Aging and oncological treatments alter the function of the ovary. However, even when the ovaries lose their ability to ovulate, residual quiescent follicles remain that can be rescued to grow via different approaches. In fact, the recovery of ovarian function has been described in patients with ovarian failure due to chemotherapy after bone marrow transplantation, suggesting a positive effect of bone marrow stem cells in the ovarian niche.
With this in mind, we set out to evaluate, for the first time, whether the infusion of human stem cells from the bone marrow were capable of rescuing residual dormant follicles to produce competent oocytes. For this purpose, we evaluated the effects of these cells in both murine and human ovarian tissue.
Firstly, we established murine models of low response (LR) and premature ovarian failure (POF) by administering a reduced dose and another standard of chemotherapy, respectively. In these models of ovarian damage, we evaluated the effect of the administration of human stem cells of the bone marrow. After their infusion through the vein of the tail, these cells were able to migrate and infiltrate the damaged ovarian tissue, mainly located near blood vessels and follicles. These cells were able to rescue fertility, allowing spontaneous pregnancies not only in the LR model but also in the model of severe ovarian damage (or POF model), which represents the worst possible scenario.
Specifically, in both models the treatment with human bone marrow stem cells produced an increase in the number of pre-ovulatory follicles, oocytes, embryos and healthy offspring. In addition, the infusion of these cells improved ovarian vascularization and cell proliferation, reducing apoptosis. These positive effects were not observed when normal peripheral blood mononuclear cells (lymphocytes and monocytes) were administered, demonstrating that the positive effects observed were due to the stem cells and not to the lymphocytes / monocytes present.
Considering the structural and functional differences between murine and human ovarian tissue, we then set out to validate the results obtained in human ovarian tissue.

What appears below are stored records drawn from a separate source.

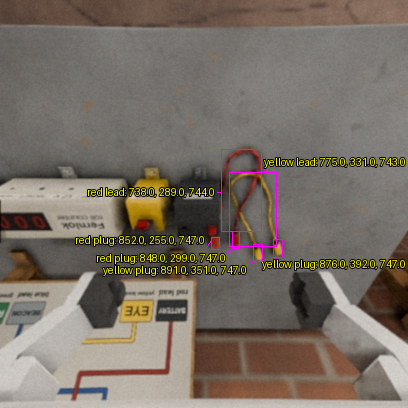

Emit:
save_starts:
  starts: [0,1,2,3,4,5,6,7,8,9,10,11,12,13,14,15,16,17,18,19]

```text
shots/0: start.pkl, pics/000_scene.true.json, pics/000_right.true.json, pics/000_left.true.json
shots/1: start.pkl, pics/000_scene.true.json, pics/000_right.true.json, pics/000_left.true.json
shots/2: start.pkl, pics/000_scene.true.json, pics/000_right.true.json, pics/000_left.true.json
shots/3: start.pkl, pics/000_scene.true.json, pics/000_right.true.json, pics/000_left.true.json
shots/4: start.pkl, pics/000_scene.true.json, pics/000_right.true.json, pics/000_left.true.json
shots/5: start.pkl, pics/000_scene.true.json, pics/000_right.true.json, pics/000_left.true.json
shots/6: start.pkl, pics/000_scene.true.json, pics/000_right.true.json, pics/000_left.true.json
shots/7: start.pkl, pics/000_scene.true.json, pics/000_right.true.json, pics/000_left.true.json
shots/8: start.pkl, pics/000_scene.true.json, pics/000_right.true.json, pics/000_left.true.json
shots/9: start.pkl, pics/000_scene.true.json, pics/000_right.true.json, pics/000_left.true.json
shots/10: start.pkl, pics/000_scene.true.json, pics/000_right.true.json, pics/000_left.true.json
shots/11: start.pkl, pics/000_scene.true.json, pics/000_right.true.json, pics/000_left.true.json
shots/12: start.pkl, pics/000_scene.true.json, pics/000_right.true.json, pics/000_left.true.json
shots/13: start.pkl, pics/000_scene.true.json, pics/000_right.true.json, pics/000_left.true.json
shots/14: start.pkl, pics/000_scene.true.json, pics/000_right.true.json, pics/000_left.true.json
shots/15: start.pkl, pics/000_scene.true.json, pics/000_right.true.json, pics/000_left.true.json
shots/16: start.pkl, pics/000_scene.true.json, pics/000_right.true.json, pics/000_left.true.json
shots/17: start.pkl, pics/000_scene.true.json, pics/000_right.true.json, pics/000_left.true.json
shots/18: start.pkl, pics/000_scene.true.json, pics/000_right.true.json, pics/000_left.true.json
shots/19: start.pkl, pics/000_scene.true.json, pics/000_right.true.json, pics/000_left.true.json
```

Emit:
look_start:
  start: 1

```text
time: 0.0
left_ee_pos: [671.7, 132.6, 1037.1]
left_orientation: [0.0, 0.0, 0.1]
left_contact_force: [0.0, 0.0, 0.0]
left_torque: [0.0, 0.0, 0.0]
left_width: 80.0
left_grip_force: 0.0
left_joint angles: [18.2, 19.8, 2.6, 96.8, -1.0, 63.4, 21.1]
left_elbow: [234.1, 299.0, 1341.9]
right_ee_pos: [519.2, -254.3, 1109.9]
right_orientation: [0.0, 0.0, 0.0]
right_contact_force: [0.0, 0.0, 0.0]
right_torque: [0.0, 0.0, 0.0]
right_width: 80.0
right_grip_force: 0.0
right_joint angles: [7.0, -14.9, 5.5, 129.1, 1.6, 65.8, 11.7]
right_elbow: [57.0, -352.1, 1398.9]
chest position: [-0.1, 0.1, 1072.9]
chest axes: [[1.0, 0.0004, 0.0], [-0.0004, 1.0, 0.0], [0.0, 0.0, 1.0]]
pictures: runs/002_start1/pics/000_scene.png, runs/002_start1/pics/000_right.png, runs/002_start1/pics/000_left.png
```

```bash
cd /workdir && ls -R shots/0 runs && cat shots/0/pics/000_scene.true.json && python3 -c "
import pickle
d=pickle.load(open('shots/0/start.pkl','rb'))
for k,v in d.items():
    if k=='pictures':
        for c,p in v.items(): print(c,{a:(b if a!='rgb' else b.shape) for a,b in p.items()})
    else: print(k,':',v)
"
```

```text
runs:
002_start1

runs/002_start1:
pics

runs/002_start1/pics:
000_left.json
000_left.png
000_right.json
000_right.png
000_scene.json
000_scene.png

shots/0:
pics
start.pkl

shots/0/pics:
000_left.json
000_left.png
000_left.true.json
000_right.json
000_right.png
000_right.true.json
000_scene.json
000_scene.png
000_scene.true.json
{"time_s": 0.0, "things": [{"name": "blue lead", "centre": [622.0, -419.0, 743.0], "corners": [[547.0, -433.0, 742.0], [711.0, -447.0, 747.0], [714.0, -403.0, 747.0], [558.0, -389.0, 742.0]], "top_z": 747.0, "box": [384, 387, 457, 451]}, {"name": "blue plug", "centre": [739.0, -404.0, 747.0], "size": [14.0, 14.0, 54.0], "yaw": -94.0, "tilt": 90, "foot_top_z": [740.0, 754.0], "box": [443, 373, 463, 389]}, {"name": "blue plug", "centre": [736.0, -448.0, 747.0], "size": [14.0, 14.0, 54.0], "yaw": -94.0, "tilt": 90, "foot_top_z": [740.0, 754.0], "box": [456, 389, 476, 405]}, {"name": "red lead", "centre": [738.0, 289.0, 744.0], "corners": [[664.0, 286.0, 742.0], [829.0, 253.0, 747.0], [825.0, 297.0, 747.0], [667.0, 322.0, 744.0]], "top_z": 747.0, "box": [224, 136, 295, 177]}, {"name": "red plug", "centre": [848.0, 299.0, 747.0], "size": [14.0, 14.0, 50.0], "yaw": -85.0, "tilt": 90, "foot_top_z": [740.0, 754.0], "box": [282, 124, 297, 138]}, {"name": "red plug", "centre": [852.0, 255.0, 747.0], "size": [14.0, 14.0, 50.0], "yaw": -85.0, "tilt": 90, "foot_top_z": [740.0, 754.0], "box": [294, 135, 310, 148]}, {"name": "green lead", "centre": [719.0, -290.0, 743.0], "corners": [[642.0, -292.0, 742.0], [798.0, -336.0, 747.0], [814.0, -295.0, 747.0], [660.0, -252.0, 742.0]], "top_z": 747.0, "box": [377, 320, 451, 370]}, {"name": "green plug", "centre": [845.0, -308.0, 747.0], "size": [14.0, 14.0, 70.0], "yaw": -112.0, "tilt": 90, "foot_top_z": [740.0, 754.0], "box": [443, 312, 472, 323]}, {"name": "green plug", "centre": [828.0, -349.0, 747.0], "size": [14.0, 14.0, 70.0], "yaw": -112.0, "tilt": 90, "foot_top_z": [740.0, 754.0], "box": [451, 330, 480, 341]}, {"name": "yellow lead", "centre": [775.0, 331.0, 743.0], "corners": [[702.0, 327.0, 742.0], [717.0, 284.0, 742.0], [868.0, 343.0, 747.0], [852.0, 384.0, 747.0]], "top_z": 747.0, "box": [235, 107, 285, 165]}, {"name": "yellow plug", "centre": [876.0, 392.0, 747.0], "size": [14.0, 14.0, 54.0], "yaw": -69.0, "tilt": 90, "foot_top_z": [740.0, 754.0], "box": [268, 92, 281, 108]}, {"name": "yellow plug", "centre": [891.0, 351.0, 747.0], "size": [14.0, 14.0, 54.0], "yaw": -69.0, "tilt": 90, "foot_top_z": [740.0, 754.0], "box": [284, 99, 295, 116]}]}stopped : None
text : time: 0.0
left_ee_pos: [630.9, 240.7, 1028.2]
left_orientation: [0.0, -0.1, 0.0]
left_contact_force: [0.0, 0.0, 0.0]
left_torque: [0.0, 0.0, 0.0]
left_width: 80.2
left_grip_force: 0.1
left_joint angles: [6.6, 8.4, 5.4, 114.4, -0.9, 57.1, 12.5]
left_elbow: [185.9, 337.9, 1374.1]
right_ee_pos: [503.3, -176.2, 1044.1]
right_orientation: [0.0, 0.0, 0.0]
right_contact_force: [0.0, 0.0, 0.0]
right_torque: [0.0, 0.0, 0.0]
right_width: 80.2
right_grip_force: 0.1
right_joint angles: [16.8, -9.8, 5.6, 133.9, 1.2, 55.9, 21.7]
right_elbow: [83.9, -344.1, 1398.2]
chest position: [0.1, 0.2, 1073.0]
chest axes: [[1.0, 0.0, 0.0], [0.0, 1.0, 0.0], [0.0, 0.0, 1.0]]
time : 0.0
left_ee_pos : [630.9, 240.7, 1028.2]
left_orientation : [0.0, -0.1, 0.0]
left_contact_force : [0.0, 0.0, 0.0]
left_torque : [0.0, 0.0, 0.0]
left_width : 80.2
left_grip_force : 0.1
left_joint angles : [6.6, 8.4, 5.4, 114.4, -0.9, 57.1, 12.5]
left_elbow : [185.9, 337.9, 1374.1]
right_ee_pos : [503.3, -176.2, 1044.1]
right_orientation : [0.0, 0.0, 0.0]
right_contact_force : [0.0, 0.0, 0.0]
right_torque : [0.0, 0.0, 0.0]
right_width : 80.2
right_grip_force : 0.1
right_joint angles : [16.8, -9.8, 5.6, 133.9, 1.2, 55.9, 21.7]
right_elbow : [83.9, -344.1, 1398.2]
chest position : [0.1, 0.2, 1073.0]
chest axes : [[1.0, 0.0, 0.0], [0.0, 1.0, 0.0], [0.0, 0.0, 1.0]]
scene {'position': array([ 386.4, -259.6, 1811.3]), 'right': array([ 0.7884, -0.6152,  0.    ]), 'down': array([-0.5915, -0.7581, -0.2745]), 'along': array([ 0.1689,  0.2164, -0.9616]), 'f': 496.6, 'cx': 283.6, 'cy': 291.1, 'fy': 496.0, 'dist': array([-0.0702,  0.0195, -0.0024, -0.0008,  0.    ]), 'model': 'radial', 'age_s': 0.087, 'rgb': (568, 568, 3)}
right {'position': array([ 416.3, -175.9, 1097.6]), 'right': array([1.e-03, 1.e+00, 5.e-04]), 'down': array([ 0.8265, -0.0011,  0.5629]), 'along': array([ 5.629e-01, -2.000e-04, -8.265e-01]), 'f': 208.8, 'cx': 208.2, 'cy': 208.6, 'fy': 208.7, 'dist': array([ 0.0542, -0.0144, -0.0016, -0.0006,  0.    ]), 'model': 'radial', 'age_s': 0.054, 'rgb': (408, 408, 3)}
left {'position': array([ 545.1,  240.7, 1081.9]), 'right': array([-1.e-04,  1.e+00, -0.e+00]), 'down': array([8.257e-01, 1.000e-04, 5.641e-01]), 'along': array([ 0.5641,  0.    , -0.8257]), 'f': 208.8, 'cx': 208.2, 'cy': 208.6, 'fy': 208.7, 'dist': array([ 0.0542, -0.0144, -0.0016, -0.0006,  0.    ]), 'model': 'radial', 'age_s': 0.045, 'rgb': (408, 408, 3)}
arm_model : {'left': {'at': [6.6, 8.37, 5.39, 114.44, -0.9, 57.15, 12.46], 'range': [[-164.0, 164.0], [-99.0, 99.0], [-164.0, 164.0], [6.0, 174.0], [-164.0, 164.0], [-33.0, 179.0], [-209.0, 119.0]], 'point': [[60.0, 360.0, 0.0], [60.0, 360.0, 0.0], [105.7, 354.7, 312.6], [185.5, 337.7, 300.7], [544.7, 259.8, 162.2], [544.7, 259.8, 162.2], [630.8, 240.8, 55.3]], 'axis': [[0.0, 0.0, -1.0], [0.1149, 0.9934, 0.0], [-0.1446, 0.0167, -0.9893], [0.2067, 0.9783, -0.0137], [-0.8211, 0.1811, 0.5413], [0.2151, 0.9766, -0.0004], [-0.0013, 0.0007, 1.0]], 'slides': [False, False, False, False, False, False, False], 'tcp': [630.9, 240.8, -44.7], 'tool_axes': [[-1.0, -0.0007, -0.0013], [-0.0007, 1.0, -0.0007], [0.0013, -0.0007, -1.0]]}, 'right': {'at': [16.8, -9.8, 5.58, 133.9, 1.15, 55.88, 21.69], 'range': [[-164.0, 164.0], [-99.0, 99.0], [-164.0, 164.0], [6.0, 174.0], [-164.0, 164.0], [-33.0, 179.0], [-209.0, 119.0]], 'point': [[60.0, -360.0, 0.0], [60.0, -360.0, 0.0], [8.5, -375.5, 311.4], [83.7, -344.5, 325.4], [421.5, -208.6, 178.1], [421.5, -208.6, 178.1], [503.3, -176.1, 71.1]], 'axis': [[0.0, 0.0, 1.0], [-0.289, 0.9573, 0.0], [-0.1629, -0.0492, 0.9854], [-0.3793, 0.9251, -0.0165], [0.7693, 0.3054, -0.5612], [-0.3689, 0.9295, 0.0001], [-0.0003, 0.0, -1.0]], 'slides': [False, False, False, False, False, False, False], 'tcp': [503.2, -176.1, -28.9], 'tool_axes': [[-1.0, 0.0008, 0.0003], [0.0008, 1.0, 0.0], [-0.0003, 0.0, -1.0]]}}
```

For this purpose, xenotransplantation of human ovarian cortex fragments of LR patients in ovariectomized immunosuppressed mice. A week later, when the implants were already vascularized, we infused them through the vein of the tail with human stem cells from the bone marrow. As in murine ovarian tissue, we observed that human bone marrow stem cells were able to migrate and settle in ovarian implants, being located near blood vessels and follicles, even in contact with granulosa cells. Once in the ovarian tissue, they promoted follicular growth to a secondary stage, increasing the secretion of estradiol and improving local vascularization and proliferation of the ovarian stroma.
On the other hand, in addition to testing the effects of the heterogeneous set of human stem cells of the bone marrow, we wanted to study if their CD133 + fraction was mainly responsible for the regenerative effects observed. We decided to test this cell population due to previous studies that propose regenerative effects of this population in other organs and tissues. We observed that the administration of this cell subpopulation also promoted follicular growth at a secondary stage, improved the vascularization of human ovarian implants and increased the secretion of estradiol.
However, all these effects were less than when the whole set of human stem cells from the bone marrow were administered. These result shows that, although the fraction of CD133 + cells have regenerative properties in the damaged or aged ovarian tissue, other cells or components of the heterogeneous group that make up the stem cells of the bone marrow would contribute to the improvement and regeneration of the ovarian niche.
In conclusion, the results obtained in all these pre-clinical studies suggest that therapies based on stem cells from bone marrow could be an appropriate alternative to increase the reproductive potential of patients of advanced reproductive age, of women treated with chemotherapy, and of LR women in whom the ovarian niche cannot maintain the growth of their already limited follicular pool.